Of the scanty pleasures on offer only the genuinely affable chemistry between Streep and Baldwin (and some nice comic work by Away We Go’s John Krasinski as the son-in-law) is worth remarking on. Steve Martin, as the under-written third wheel in the supposedly complex arrangement, simply looks bored (or botoxed) by the whole business.

Ever since Harry Potter took flight on that broomstick back in 2001 studios have been trying to find a franchise that can match its extraordinary pulling power. The first requirement is to be based on a book (a built-in fan base); then an ordinary youth thrust into a battle between scarcely comprehensible magical forces that threaten the very existence of humanity. Or at least something like that.

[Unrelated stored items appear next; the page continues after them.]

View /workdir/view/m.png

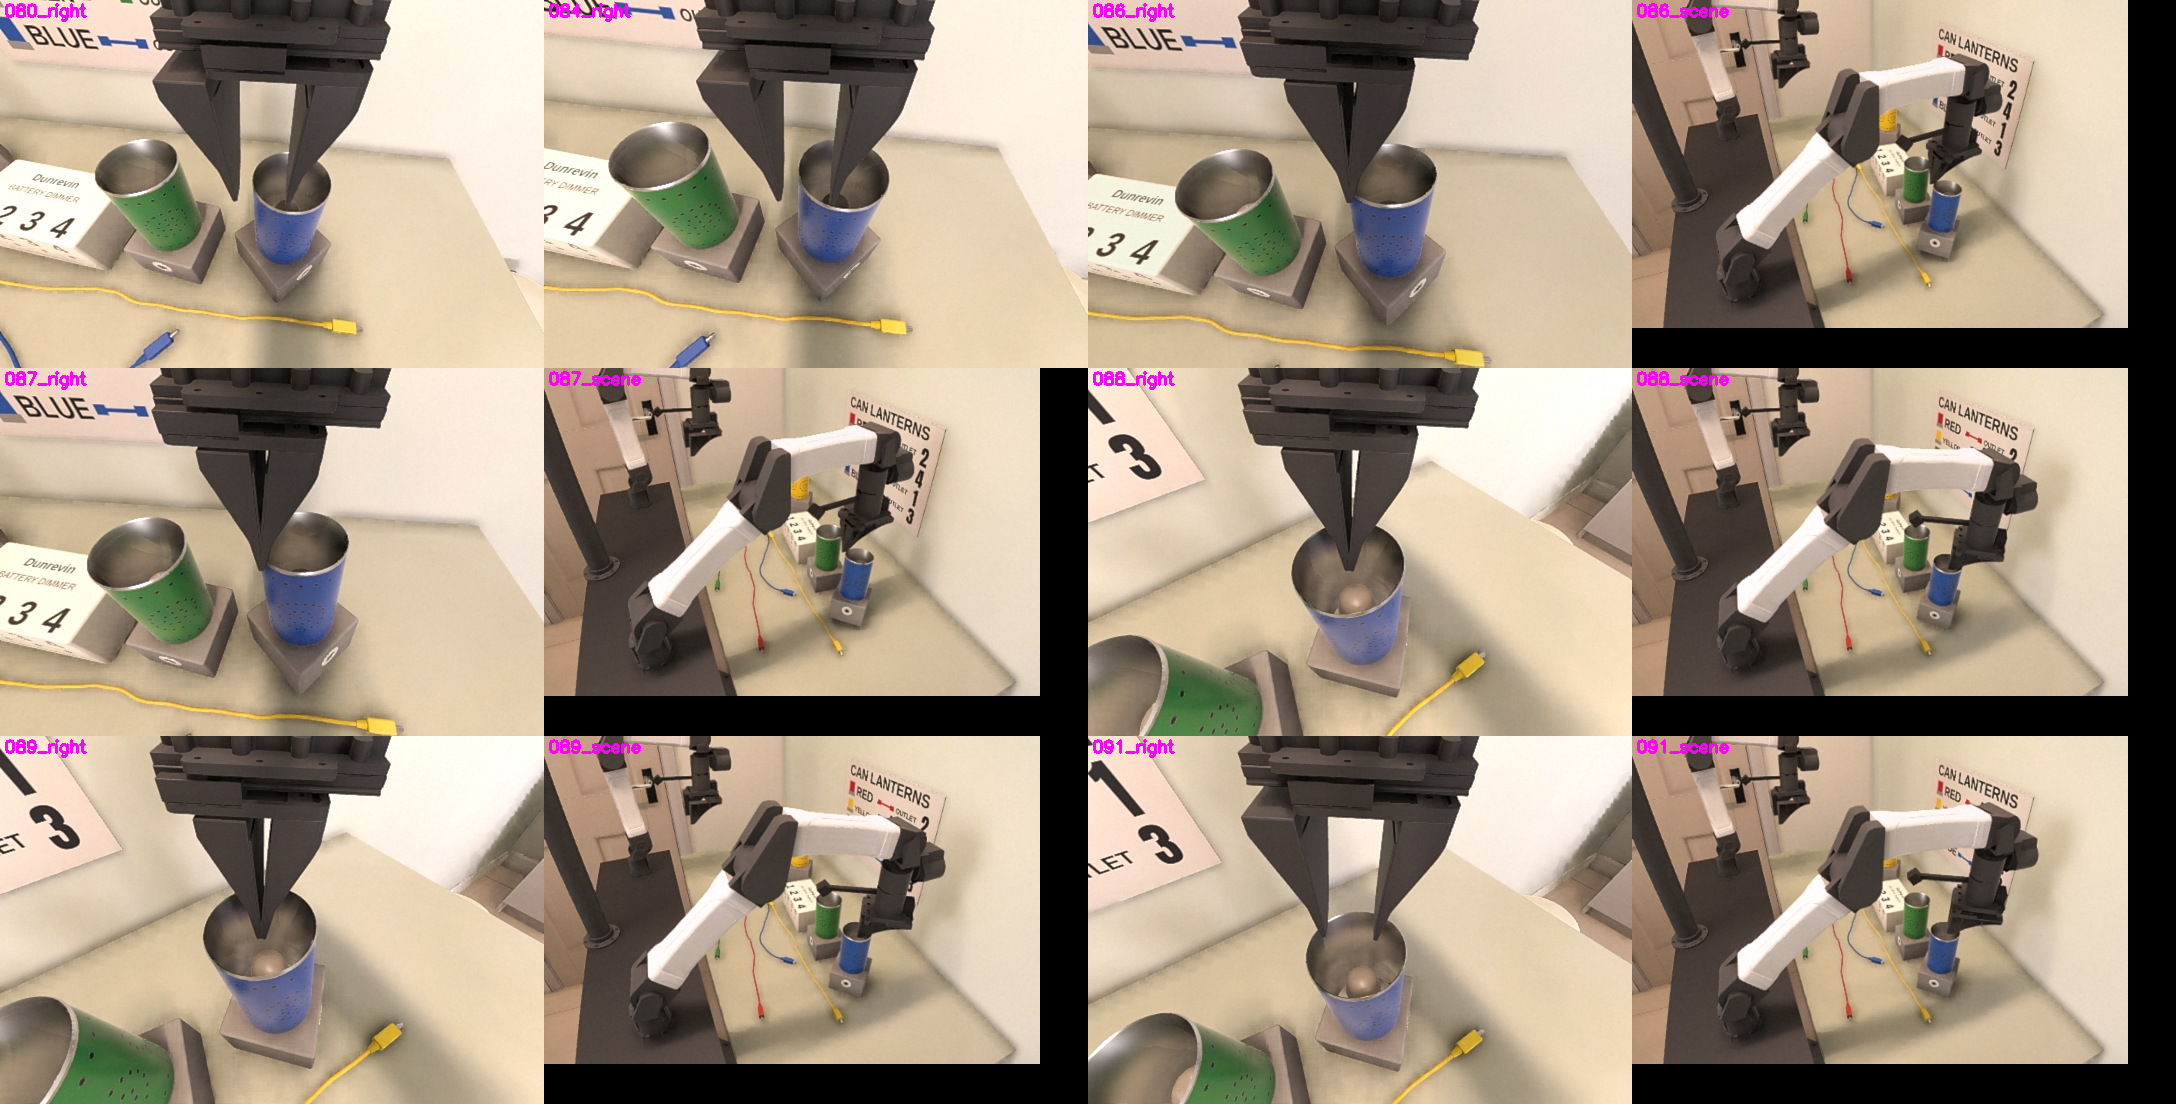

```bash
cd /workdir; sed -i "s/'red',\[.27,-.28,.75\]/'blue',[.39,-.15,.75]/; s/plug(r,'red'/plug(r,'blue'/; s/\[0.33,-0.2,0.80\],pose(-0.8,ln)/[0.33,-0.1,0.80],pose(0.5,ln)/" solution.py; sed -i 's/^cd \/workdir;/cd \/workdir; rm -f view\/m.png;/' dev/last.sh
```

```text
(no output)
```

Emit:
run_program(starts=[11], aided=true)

New Line’s Twilight series is inching painfully forward (next instalment is in June folks) and 20th Century Fox have their own franchise due for launching next month – Percy Jackson & The Olympians: The Lightning Thief.
Meanwhile, Universal have their own version in cinemas now, making no effort to hide that it’s only a down payment on another series – Cirque du Freak: The Vampire’s Assistant.
Small town goody-two-shoes Darren (Chris Massoglia) and best friend bad boy Steve (Bridge to Terabithia’s Josh Hutcherson) sneak out to see a travelling freak show populated by many amazing characters (whose back stories will probably only be revealed if they get to make another film) and become embroiled in a battle between good vampires (who don’t kill people) and bad vampires (who do). The longstanding truce is about to be broken and the prophecy must be fulfilled – there’s always a prophecy.
Reasonably well cast with good people who don’t have enough to do (Willem Dafoe, Patrick Fugit, Ken Watanabe and Salma Hayek), the lead freak is a vampire played with surprising lack of oomph by the usually reliably batty John C. Reilly (Step Brothers, Dewey Cox).
He takes the good kid under his wing while the bad one is mentored by an impeccably fat-suited Mr Tiny (Michael Cerveris). Actually, all the effects (costume, creature and digital) are particularly well-done, if a bit too gruesome for little ones.

Finally, something for those littlies: a new-fangled glossy remake of the beloved Japanese anime Astro Boy. Voiced without enthusiasm by Nic Cage, Kristen Bell, Bill Nighy and Freddie Highmore (honourable exception, the great Donald Sutherland as a dodgy war-mongering President), and with drawing standards that are some way short of the Pixar ultimate but still a vast improvement on the TV original, I found the film to be noisy and tiresome. If only I could have got in touch with my inner eight-year-old.